É de grande importância o estabelecimento das propriedades psicométricas de um instrumento após a adaptação transcultural25,26. Os achados deste estudo confirmam que a FES-I foi adequadamente adaptada para a população de idosos brasileiros da comunidade. Na aferição da validade interna da FES-I-Brasil, observou-se que os itens da escala apresentaram adequada consistência interna (α=0,93). Esse resultado indica que a escala apresentou comportamento unidimensional em uma amostra de idosos e é comparável a resultados de outros estudos que já utilizaram a FES-I como a FES-I original (α=0,96)18, FES-I abreviada (α=0,92)16 e a FES-I adaptada para Holanda (α=0,96) e Alemanha (α=0,90)27. A escala FES-I-Brasil apresentou adequadas propriedades psicométricas como confiabilidade intra e interexaminadores.
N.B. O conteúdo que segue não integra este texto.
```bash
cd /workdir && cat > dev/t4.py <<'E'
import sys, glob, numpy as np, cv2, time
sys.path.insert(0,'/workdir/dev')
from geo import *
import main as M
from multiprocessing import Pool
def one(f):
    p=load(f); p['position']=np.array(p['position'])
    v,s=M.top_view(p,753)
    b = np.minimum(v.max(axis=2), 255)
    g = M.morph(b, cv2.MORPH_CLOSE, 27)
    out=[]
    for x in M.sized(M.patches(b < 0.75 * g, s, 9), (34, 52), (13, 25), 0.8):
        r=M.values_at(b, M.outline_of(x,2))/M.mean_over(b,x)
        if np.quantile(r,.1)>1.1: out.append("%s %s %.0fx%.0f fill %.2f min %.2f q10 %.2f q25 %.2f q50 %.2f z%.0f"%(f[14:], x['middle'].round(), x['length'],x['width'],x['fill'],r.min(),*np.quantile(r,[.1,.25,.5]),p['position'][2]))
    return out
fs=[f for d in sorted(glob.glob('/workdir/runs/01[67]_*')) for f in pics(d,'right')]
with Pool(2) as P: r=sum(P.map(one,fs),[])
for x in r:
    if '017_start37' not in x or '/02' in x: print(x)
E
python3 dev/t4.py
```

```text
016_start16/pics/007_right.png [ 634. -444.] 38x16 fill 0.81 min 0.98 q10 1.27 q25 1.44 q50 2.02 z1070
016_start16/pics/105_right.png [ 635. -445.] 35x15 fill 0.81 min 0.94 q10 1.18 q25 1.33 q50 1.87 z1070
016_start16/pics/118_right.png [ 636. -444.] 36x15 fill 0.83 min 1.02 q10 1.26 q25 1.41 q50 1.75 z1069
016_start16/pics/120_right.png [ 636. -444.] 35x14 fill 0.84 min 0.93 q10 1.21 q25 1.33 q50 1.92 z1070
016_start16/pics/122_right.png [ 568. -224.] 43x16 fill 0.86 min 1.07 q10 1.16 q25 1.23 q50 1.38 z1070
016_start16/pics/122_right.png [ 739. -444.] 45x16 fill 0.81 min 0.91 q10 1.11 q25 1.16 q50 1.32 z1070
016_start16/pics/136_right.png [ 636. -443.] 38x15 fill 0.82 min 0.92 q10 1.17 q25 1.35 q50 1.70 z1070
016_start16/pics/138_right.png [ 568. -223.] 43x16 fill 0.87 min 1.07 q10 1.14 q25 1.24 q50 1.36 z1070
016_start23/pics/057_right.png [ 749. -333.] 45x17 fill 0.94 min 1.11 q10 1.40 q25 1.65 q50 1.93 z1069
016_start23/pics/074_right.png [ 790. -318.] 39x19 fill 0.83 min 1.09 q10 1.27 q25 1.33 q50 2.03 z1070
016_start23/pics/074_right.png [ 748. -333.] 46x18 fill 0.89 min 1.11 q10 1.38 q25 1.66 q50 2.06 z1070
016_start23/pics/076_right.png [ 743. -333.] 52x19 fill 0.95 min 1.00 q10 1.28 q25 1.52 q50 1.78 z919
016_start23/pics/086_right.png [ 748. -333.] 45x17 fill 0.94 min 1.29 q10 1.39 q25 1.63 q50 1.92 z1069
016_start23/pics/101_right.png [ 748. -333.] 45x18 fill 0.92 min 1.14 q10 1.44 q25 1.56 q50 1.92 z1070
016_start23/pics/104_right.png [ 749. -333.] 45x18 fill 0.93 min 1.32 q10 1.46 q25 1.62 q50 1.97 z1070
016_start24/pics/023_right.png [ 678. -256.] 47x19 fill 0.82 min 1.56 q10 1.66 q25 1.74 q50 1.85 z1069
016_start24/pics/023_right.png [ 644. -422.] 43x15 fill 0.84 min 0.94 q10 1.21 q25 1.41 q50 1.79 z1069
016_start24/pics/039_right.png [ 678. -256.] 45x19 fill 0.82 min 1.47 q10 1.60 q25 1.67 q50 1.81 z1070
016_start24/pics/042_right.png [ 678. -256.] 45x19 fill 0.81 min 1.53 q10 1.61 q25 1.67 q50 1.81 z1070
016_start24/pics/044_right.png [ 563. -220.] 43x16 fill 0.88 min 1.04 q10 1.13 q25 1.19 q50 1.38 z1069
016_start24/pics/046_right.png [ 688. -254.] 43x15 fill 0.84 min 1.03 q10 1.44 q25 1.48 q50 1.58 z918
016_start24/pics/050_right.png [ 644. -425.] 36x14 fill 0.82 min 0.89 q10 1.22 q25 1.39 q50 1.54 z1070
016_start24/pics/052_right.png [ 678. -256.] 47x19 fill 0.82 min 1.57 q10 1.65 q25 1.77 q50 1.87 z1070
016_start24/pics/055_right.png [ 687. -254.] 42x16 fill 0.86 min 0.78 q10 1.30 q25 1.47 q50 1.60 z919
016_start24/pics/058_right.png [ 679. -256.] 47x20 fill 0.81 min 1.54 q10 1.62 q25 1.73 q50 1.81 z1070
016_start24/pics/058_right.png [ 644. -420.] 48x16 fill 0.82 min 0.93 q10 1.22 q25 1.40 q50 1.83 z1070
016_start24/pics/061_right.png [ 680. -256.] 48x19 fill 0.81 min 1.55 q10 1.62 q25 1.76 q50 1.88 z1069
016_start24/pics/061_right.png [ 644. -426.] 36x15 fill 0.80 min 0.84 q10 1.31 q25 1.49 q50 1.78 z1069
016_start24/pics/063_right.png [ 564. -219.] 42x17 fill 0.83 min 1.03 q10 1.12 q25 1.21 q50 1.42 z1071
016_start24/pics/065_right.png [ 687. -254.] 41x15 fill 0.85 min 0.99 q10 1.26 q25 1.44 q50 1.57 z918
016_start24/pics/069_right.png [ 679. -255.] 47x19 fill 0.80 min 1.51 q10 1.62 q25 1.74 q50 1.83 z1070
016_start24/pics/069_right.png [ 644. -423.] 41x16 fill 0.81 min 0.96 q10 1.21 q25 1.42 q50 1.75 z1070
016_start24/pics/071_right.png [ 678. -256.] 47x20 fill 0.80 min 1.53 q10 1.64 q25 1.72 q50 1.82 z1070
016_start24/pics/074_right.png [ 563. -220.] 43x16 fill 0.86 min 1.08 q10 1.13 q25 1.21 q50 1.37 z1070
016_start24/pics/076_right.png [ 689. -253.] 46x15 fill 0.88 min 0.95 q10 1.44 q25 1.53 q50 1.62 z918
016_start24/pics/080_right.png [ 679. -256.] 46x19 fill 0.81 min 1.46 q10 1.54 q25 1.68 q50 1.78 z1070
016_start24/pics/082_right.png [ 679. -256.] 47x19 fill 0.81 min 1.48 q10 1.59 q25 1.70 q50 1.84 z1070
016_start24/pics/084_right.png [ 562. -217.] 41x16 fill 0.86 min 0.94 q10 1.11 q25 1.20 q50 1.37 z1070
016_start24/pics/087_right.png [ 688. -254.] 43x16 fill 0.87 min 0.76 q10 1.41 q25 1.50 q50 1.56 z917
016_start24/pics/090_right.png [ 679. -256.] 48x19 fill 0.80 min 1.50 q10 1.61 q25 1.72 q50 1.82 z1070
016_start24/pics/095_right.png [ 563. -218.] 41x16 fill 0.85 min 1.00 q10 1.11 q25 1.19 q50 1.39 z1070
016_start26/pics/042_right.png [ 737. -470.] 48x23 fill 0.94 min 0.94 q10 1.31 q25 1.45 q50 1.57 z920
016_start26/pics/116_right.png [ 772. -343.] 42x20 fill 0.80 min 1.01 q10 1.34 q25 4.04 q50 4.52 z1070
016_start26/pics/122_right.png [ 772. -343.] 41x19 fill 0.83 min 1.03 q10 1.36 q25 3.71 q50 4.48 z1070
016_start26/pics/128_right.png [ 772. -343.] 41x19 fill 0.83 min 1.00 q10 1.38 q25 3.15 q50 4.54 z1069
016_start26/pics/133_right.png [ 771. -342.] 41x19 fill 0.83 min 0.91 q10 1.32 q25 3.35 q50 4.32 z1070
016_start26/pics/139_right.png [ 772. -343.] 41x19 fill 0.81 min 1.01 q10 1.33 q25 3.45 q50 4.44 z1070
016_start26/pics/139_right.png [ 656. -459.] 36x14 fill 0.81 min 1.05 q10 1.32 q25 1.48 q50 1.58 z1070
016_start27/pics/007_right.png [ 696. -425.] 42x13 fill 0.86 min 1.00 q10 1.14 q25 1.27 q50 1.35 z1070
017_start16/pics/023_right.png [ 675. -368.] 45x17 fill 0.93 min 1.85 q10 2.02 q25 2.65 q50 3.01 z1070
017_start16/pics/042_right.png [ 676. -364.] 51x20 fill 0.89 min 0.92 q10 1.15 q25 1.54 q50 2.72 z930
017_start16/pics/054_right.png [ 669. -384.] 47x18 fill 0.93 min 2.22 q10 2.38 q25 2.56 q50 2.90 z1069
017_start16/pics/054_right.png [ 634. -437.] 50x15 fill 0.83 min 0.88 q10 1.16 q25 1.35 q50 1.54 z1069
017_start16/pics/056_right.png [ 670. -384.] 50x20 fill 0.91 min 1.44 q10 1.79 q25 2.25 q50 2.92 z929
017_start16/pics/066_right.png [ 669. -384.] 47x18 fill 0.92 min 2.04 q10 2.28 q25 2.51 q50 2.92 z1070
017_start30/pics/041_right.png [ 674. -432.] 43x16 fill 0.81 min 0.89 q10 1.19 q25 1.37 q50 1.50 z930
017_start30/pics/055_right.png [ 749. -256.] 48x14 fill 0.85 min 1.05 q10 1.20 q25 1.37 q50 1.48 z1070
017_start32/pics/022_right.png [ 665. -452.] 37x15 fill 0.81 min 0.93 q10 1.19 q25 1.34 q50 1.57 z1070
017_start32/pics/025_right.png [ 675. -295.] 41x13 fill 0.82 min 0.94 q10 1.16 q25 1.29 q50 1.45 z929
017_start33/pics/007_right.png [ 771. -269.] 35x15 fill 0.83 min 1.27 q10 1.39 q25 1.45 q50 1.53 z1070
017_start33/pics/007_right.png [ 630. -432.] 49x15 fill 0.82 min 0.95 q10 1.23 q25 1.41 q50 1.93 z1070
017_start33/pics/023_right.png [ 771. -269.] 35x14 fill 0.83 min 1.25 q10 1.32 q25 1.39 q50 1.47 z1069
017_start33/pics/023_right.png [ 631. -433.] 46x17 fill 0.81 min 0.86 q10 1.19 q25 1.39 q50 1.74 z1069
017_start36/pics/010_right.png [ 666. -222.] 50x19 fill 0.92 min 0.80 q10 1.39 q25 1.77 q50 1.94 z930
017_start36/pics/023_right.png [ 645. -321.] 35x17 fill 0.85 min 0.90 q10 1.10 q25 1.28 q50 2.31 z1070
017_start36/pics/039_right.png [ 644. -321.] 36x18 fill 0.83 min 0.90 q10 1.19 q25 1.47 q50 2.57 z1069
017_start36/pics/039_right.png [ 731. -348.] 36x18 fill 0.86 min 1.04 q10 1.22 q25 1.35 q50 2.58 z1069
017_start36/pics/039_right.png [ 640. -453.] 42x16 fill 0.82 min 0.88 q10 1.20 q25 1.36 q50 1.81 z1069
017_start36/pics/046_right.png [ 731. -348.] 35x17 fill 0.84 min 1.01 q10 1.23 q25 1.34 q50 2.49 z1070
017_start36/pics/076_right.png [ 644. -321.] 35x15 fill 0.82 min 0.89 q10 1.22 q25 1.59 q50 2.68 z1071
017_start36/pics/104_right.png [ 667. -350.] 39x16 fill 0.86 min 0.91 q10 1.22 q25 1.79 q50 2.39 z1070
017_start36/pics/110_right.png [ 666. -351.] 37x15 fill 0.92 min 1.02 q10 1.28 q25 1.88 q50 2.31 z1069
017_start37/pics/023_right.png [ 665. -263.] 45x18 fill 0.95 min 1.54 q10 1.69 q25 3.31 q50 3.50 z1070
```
Tais achados foram similares aos de escalas que avaliaram autoeficácia relacionada às quedas, tais como a FES-I original (ICC=0,96)18, FES-I abreviada (ICC=0,83)16, FES-I adaptada para Holanda (ICC=0,82) e Alemanha (ICC=0,79)27, ABC (r=0,92)8 e FES (r=0,71)2.
A análise da estrutura fatorial da escala FES-I-Brasil possibilitou avaliar a estrutura interna da escala para confirmar se a preocupação com as quedas era avaliada por tarefas com diferentes graus de dificuldade de realização. Houve algumas diferenças entre os resultados da análise fatorial no artigo original da escala18 e o atual, que podem ser explicadas pela variação entre as culturas. As diferenças no estudo original da escala foram: o item 7 foi incluído no primeiro fator e os itens 8 e 9, no segundo18. No presente estudo, os itens 4 e 8 não puderam ser incluídos nem no primeiro nem no segundo fator, pois apresentaram carga fatorial similar para os dois fatores. Na FES-I original18, o item 4 também demonstrou-se dessa maneira. Entretanto, os itens 4 e 8 não puderam ser excluídos, já que a comunalidade (quantidade com que os dois fatores explicam o item) deles é superior a 0,40, o que é considerado aceitável. Entretanto, esta análise mostrou resultados compatíveis aos obtidos pelos autores da escala original, que sugerem um fator unitário (preocupação com quedas) com duas dimensões distintas: tarefas mais básicas e mais complexas tanto no domínio físico quanto no social18. Isso aponta uma relativa homogeneidade da escala nas duas culturas estudadas e significa que resultados obtidos na população brasileira podem ser comparados aos da população britânica.
Em relação à estrutura de classificação de risco da escala FES-I-Brasil, concluiu-se que o escore total é o melhor elemento de associação com o desfecho "queda no último ano". Desse modo, uma pontuação maior ou igual a 23 pontos ensejaria uma associação com queda esporádica, ao passo que uma classificação superior a 31 pontos ensejaria uma associação com queda recorrente. É importante lembrar que o resultado obtido para a associação com queda recorrente parte da premissa da ausência de casos extremos e, portanto, deve atentar-se para a regra usual para a qual tal esquema de classificação não seria válido.
A FES-I-Brasil não constitui um instrumento preditivo para quedas no sentido estrito, mas funciona como um indicador da possível ocorrência do evento queda. A FES-I-Brasil deve fazer parte de uma avaliação geriátrica ampla que englobe fatores biopsicossociais para que seja possível estabelecer os riscos de queda para cada idoso dentro de seu contexto de vida.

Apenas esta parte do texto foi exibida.